Lei Rouanet atingida por mudanças radicais (ainda a serem devidamente refletidas e ponderadas) no início desta semana tenebrosa, semana da morte de intelectuais extraordinários, de vozes de sabedoria e humanismo. Soa um profundo silêncio no panteão nacional, o legítimo, não o falacioso.

Um horror assistir a essa destruição sem igual, sem condições ainda de entender, para além do óbvio, as consequências estruturais da dimensão da debacle, da terra incendiada e salgada, do banimento do sistema federal de cultura.

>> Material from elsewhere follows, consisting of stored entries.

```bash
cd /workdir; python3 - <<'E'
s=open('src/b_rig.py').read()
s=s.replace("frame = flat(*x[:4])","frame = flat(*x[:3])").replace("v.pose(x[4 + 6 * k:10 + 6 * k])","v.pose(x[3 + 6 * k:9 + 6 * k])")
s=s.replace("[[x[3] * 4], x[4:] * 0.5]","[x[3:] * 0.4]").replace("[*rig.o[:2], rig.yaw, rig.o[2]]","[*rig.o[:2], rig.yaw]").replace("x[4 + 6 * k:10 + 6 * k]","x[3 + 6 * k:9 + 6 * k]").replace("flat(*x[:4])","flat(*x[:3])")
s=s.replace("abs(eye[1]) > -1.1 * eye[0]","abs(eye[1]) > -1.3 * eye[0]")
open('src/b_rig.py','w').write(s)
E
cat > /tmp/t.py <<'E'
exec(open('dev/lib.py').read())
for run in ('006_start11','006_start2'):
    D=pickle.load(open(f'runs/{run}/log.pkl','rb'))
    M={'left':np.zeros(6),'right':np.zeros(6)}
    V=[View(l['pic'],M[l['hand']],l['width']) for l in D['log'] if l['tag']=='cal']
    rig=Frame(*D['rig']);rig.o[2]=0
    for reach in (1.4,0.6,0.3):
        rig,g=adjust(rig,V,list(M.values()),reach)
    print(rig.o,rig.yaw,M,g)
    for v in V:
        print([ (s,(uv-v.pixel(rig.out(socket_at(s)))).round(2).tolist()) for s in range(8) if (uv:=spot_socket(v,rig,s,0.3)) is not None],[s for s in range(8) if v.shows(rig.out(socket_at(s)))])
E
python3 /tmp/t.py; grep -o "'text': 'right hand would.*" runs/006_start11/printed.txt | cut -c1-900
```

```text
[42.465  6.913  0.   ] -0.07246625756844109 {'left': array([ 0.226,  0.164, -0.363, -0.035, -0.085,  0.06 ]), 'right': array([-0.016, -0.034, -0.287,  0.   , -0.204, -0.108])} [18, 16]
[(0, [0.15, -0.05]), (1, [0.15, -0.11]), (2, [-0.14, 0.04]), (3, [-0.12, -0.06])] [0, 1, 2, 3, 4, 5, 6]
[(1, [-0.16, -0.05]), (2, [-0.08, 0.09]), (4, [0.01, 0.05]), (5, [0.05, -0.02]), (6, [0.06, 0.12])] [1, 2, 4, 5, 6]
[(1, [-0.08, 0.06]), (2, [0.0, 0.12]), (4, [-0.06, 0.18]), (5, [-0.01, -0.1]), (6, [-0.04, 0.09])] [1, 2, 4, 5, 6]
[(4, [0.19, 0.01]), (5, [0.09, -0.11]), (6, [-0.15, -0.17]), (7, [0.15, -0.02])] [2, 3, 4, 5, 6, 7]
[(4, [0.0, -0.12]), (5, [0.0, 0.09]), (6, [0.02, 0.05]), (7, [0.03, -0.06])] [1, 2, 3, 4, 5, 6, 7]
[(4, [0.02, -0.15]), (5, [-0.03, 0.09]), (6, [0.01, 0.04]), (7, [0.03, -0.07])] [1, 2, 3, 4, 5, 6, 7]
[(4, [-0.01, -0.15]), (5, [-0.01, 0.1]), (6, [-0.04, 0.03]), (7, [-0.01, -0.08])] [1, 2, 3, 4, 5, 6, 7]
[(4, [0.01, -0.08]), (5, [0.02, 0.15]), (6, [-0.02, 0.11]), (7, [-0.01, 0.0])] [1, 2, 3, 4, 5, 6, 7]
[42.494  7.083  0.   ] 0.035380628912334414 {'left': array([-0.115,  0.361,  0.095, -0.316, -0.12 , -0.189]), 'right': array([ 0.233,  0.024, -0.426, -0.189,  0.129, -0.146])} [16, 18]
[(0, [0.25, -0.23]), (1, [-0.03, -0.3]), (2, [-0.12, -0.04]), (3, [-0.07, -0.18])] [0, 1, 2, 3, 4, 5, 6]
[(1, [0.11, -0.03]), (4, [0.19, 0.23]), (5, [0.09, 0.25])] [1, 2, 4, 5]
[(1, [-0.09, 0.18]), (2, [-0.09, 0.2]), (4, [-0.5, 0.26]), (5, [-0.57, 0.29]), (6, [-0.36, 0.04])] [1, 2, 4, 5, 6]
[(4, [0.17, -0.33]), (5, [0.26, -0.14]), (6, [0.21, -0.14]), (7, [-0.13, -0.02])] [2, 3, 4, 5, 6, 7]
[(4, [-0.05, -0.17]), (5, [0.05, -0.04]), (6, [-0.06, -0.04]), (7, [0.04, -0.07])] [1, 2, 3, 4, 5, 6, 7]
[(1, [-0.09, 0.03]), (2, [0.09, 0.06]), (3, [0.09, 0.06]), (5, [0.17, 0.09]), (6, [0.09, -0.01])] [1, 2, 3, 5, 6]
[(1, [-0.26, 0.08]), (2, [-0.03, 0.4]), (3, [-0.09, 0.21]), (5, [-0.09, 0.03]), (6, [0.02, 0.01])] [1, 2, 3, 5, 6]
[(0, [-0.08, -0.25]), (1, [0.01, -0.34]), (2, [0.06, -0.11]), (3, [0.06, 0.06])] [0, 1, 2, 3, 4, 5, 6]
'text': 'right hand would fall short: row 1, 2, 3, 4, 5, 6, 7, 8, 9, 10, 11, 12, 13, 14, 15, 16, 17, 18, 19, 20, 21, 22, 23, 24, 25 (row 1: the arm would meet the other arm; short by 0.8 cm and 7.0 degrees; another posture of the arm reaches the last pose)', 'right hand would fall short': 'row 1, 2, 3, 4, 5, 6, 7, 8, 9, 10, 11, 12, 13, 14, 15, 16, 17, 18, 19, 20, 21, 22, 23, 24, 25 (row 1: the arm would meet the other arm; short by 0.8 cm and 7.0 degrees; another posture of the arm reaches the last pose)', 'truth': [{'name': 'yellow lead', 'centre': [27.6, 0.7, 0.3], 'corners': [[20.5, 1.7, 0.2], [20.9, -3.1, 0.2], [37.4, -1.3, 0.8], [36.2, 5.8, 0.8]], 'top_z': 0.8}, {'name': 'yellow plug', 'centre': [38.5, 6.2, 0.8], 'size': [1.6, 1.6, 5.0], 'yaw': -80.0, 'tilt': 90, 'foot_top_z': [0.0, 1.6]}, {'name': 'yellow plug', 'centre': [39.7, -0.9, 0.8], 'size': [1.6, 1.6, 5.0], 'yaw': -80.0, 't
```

Apenas o sentimento de luto e a certeza de muita luta pela frente me acompanham, além dos versos de Eliot, do Sermão do Fogo, em The Waste Land:


dossel do rio se rompeu: os derradeiros dedos das folhas
Agarram-se às úmidas entranhas dos barrancos. Impressentido,
O vento cruza a terra estiolada. As ninfas já partiram.
Doce Tâmisa, corre suave, até que meu canto eu termine.
O rio não suporta garrafas vazias, restos de comida,
Lenços de seda, caixas de papelão, pontas de cigarro
E outros testemunhos das noites de verão. As ninfas já partiram.
E seus amigos, os ociosos herdeiros de magnatas municipais,
Partiram sem deixar vestígios.
Às margens do Léman sentei-me e lá chorei…
Doce Tâmisa, corre suave, até que meu canto eu termine,
Doce Tâmisa, corre suave, pois falarei baixinho e quase nada te direi.
Atrás de mim, porém, numa rajada fria, escuto
O chocalhar dos ossos, e um riso ressequido tangencia o rio.
Um rato rasteja macio entre as ervas daninhas,
Arrastando seu viscoso ventre sobre a margem
Enquanto eu pesco no canal sombrio
Durante um crepúsculo de inverno, rodeando por detrás o gasômetro,
A meditar sobre o naufrágio do rei meu irmão
E sobre a morte do rei meu pai que antes dele pereceu.
Brancos corpos nus sobre úmidos solos pegajosos
E ossos dispersos numa seca e estreita água-furtada,
Que apenas vez por outra os pés dos ratos embaralham…

Fragmento de The Waste Land (1922), de T.S.Eliot, tradução de Ivan Junqueira.